シリーズでお伝えしている「注目小売店月次実績」。今回は牛丼チェーン店「吉野家」他を運営する吉野家HD(9861)の、2020年6月の月次動向及び過去実績、また過去1年の株価動向について振り返ってみましょう。
直近の月次実績
2020年7月に更新された吉野家HDの2020年6月既存店売上高は、対前年同月比87.7%。内訳は客数81.1%、客単価108.1%で、客単価はプラスながら客数のマイナスをカバーできずマイナス成長となりました。
また全店売上高も89.0%で、既存店・全店ともに対前年同月比80%台後半のマイナス成長となっています。
今期の既存店売上高の振り返り
では、同社のここまでの既存店売上高はどう推移してきたのでしょうか(同社は2月決算)。

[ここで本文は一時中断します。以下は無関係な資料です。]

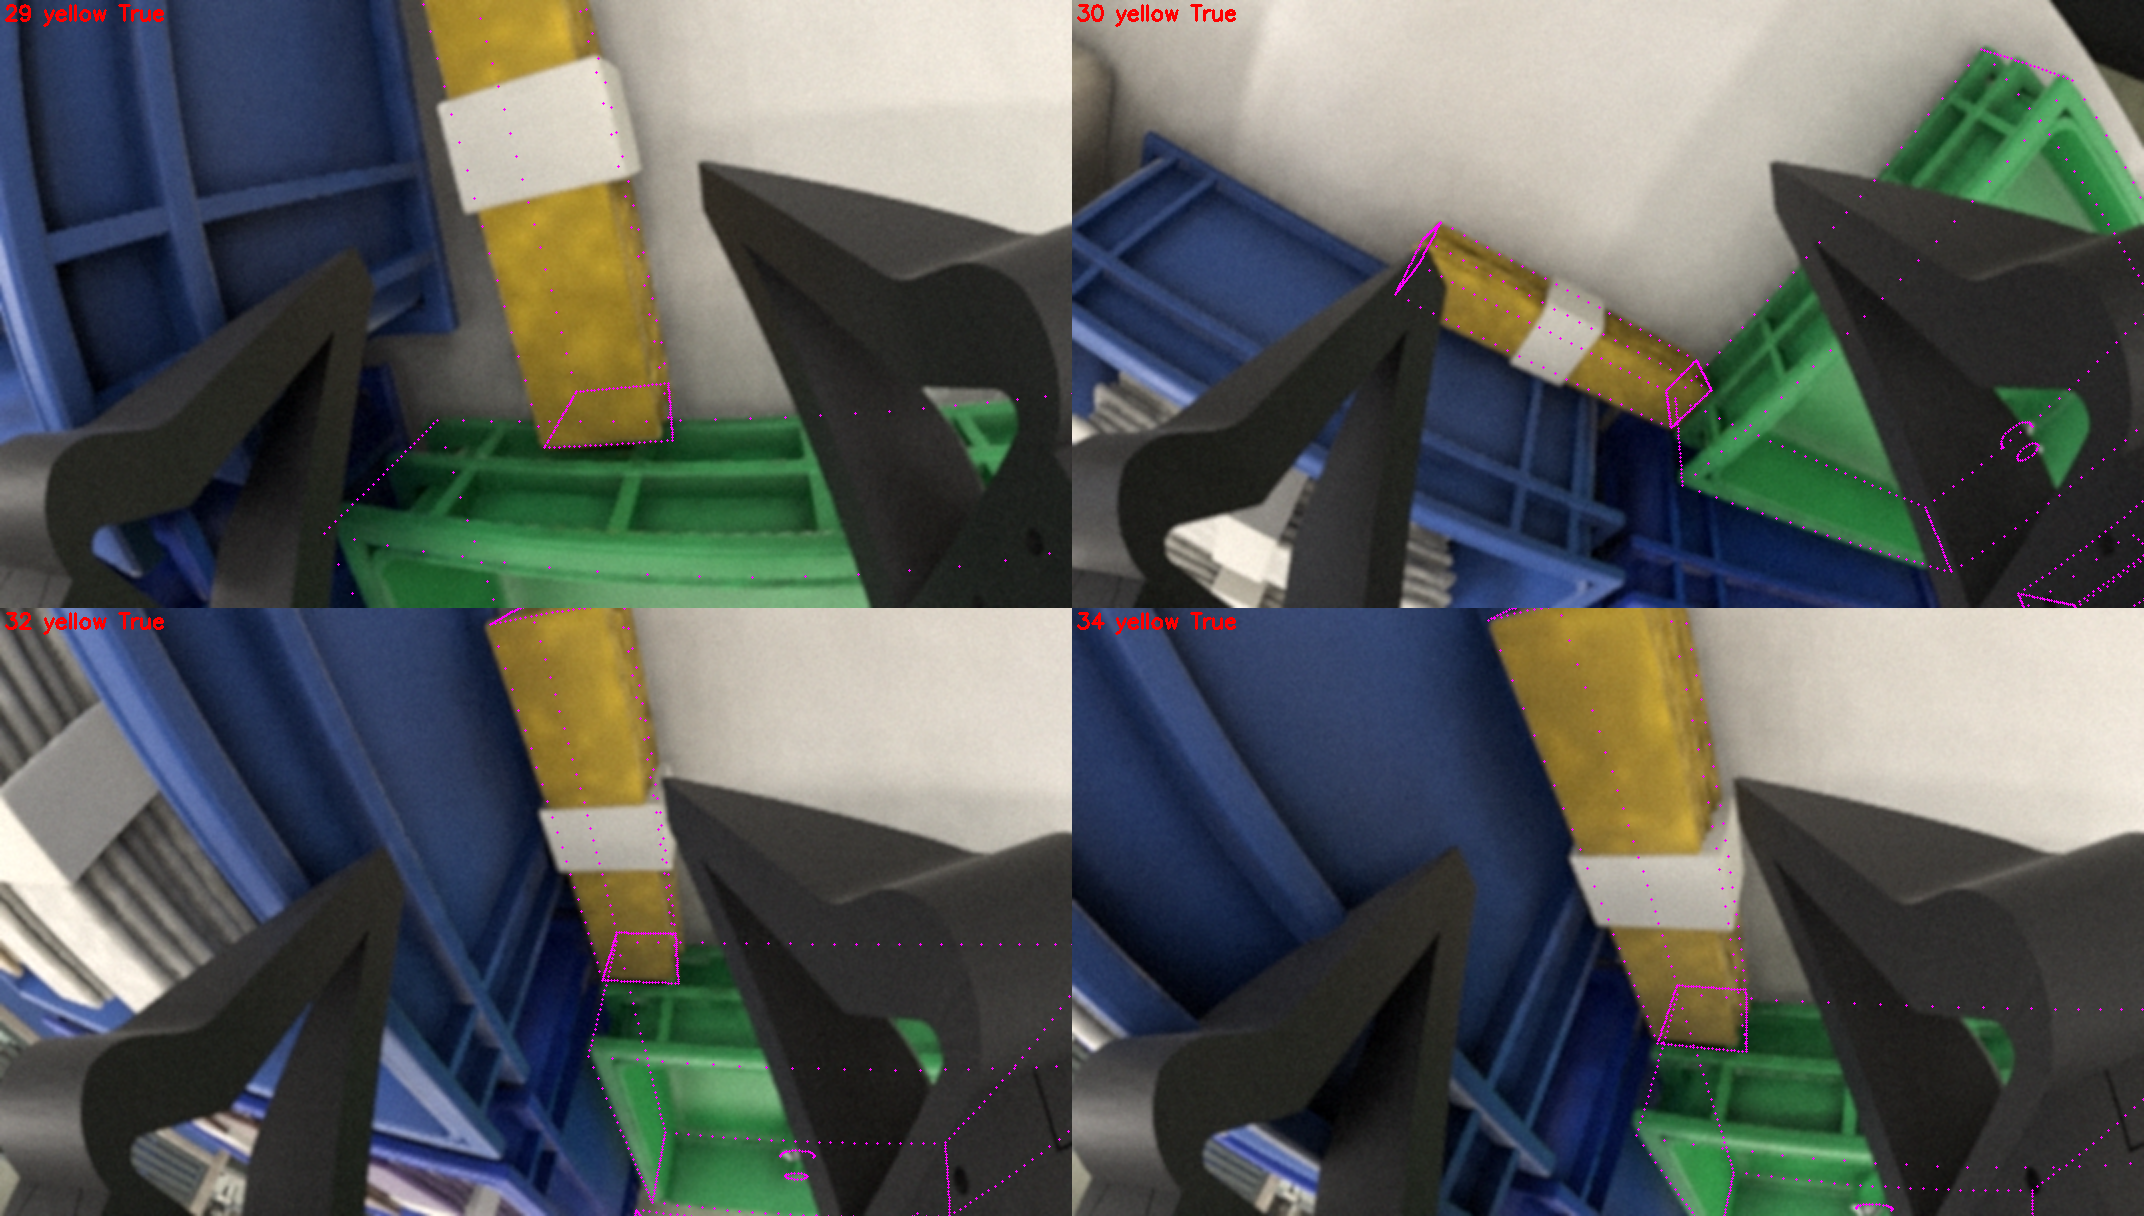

前期の既存店売上高は特殊要因のあった2月を除き、11カ月全ての月でプラス成長が続きました。その後、新型コロナウイルスの影響を受け、対前年同月比で3月98.2%、4月96.0%、5月92.7%、6月87.7%と推移しています。緊急事態宣言の全面解除はあったものの、6月は5月比でマイナス幅が拡大する結果となりました。
一方で全店売上高は前期全ての月でプラス成長を達成。3月は100.0%とマイナス転落を防ぎましたが、4月97.6%、5月94.0%、6月89.0%と既存店同様の推移を見せています。
過去1年の株価動向
最後に同社の株価動向を見ていきましょう。
同社の株価は2018年から1,600円台で底値を形成し、2019年5月より上昇を開始しています。そして2020年1月に3,050円の高値に到達しました。
しかし3,050円が天井となり、2月後半以降の株式市場全体の下落もあり、3月には安値1,709円まで下落。その後はWボトムパターンを形成して4月の安値1,829円を付けた後に反発し、5月に2,500円を回復しました。しかし現在は、2,000円付近まで値を落としています。
新型コロナウイルス問題の影響から、既存店売上高は3月以降マイナス成長が続いています。6月は既存店・全店ともに5月比でマイナス幅が拡大することになりました。今後、いつプラス成長に戻るかが注目されます。